Truth and Beauty by Ann Patchett. Jessica Wallenfells, Betsy Cross, and Elizabeth Klinger are adapting Patchett's book for the Fertile Ground festival—Truth and Beauty is an intense, almost uncomfortably honest account of Patchett's friendship with another writer, a disfigured poet who died at age 39 of a drug overdose. And if Fertile Ground isn't already on your radar, it should be—the ten-day arts festival in late January is essentially a fringe festival that focuses exclusively on locally developed new work.
The Book of Men and Women by David Biespiel. Biespiel is a local poet and head of the Attic Writer’s Workshop—his collection The Book of Men and Women was recently named one of the best poetry books of the year by The Poetry Foundation. For Fertile Ground, Biespiel and Oregon Ballet Theatre dancer Gavin Larsen are collaborating on an original piece called Incorporamento.

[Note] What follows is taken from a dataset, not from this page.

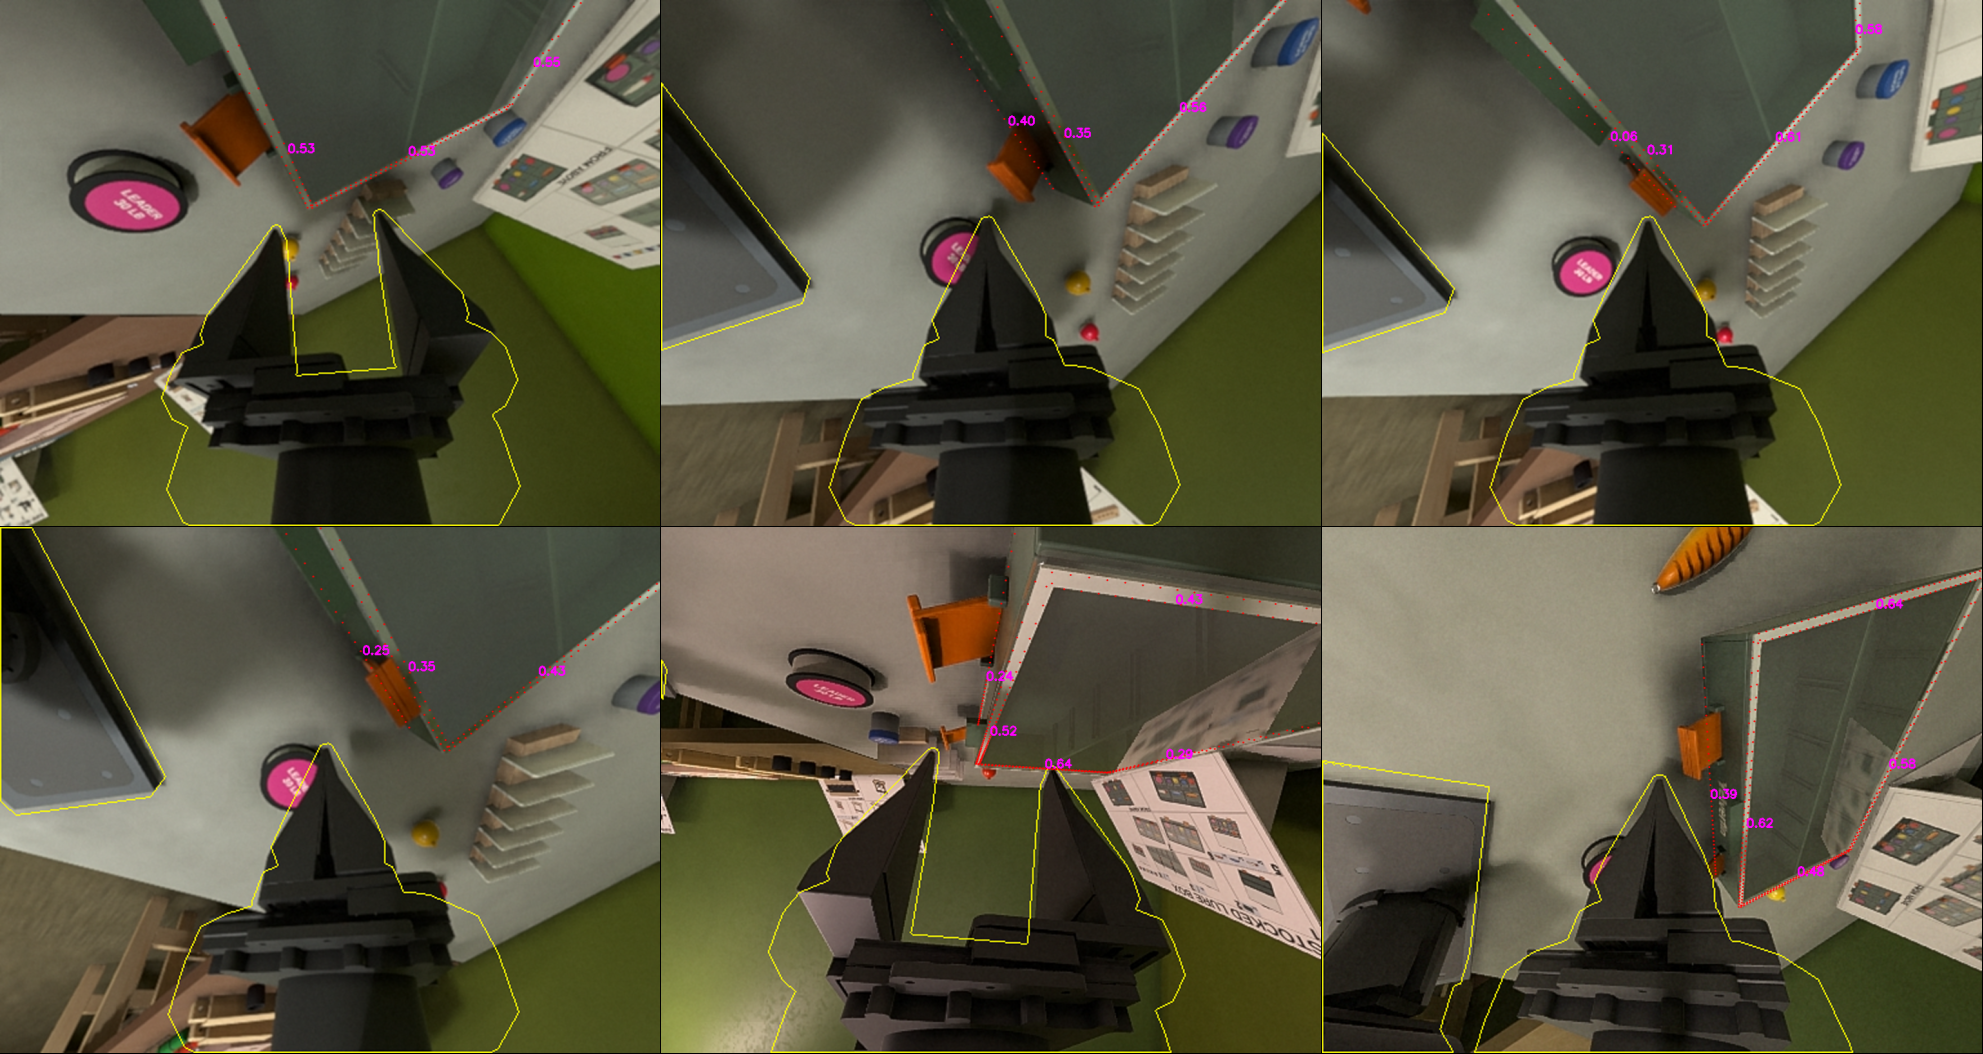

Snow Falling on Cedars by David Guterson. An adaptation of Guterson's post-WWII novel about racial tensions on a small Puget Sound Island opens in two weeks at Portland Center Stage—the adaptation was developed at Seattle's Book-It Rep.
Spider Web by Agatha Christie. Lakewood Center for the Arts opens Spider Web on January 15. It's actually an original stage play by Christie (not, like And Then There Were None, adapted from an earlier novel), but since Christie's books are basically interchangeable, you might as well pick up... Oh, Murder on the Orient Express, let's say. Or the ironically titled Elephants Can Remember, an analysis of which was recently used to support the claim that Christie suffered from Alzheimer's-related dementia toward the end of her life.
AND! Oregon Children's Theater has two plays based on the works of Louis Sachar: A world-premiere adaptation of Small Steps (a sequel to the popular Holes), adapted by the author, in April; and Sideways Stories from motherfucking Wayside School in May.
(Hat tip to Powells' blog for that headline, which I brazenly ripped off.)
UPDATED THURS 4:12 PM:
How the Garcia Girls Lost Their Accents by Julia Alvarez, and—take note, Spanish majors!—a bilingual adaptation of Cervantes' Don Quijote , both at the Miracle Theatre.